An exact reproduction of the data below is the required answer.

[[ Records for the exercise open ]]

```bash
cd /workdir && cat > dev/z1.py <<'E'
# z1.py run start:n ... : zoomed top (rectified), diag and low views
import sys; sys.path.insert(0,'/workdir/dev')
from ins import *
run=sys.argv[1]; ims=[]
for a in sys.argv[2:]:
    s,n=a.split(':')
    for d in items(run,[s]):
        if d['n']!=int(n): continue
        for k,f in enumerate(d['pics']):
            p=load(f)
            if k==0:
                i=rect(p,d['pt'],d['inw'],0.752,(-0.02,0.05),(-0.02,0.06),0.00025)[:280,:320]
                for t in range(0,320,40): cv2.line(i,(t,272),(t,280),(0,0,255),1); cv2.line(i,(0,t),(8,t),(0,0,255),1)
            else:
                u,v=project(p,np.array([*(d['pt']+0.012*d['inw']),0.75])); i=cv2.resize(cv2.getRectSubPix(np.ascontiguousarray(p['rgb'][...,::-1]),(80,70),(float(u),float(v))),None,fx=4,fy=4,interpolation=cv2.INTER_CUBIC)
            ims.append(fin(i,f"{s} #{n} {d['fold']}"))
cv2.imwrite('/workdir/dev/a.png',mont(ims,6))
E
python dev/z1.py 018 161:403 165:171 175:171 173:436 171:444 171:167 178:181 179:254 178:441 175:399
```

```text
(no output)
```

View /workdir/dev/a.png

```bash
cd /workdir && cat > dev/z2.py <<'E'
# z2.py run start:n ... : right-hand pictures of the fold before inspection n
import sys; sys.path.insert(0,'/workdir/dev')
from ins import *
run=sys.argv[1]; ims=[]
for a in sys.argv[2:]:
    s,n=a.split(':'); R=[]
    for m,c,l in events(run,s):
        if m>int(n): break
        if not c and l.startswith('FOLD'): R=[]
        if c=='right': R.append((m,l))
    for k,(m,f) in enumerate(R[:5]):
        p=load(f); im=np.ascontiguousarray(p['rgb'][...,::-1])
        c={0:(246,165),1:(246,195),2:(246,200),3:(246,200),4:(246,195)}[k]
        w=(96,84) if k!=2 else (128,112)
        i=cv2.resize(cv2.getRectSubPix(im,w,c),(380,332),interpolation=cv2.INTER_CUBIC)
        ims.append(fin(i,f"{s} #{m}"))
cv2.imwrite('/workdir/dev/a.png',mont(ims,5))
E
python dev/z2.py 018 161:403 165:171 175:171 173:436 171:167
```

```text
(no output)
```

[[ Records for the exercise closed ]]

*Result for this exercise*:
```bash
cd /workdir && cat > dev/z1.py <<'E'
# z1.py run start:n ... : zoomed top (rectified), diag and low views
import sys; sys.path.insert(0,'/workdir/dev')
from ins import *
run=sys.argv[1]; ims=[]
for a in sys.argv[2:]:
    s,n=a.split(':')
    for d in items(run,[s]):
        if d['n']!=int(n): continue
        for k,f in enumerate(d['pics']):
            p=load(f)
            if k==0:
                i=rect(p,d['pt'],d['inw'],0.752,(-0.02,0.05),(-0.02,0.06),0.00025)[:280,:320]
                for t in range(0,320,40): cv2.line(i,(t,272),(t,280),(0,0,255),1); cv2.line(i,(0,t),(8,t),(0,0,255),1)
            else:
                u,v=project(p,np.array([*(d['pt']+0.012*d['inw']),0.75])); i=cv2.resize(cv2.getRectSubPix(np.ascontiguousarray(p['rgb'][...,::-1]),(80,70),(float(u),float(v))),None,fx=4,fy=4,interpolation=cv2.INTER_CUBIC)
            ims.append(fin(i,f"{s} #{n} {d['fold']}"))
cv2.imwrite('/workdir/dev/a.png',mont(ims,6))
E
python dev/z1.py 018 161:403 165:171 175:171 173:436 171:444 171:167 178:181 179:254 178:441 175:399
```

```text
(no output)
```

View /workdir/dev/a.png

```bash
cd /workdir && cat > dev/z2.py <<'E'
# z2.py run start:n ... : right-hand pictures of the fold before inspection n
import sys; sys.path.insert(0,'/workdir/dev')
from ins import *
run=sys.argv[1]; ims=[]
for a in sys.argv[2:]:
    s,n=a.split(':'); R=[]
    for m,c,l in events(run,s):
        if m>int(n): break
        if not c and l.startswith('FOLD'): R=[]
        if c=='right': R.append((m,l))
    for k,(m,f) in enumerate(R[:5]):
        p=load(f); im=np.ascontiguousarray(p['rgb'][...,::-1])
        c={0:(246,165),1:(246,195),2:(246,200),3:(246,200),4:(246,195)}[k]
        w=(96,84) if k!=2 else (128,112)
        i=cv2.resize(cv2.getRectSubPix(im,w,c),(380,332),interpolation=cv2.INTER_CUBIC)
        ims.append(fin(i,f"{s} #{m}"))
cv2.imwrite('/workdir/dev/a.png',mont(ims,5))
E
python dev/z2.py 018 161:403 165:171 175:171 173:436 171:167
```

```text
(no output)
```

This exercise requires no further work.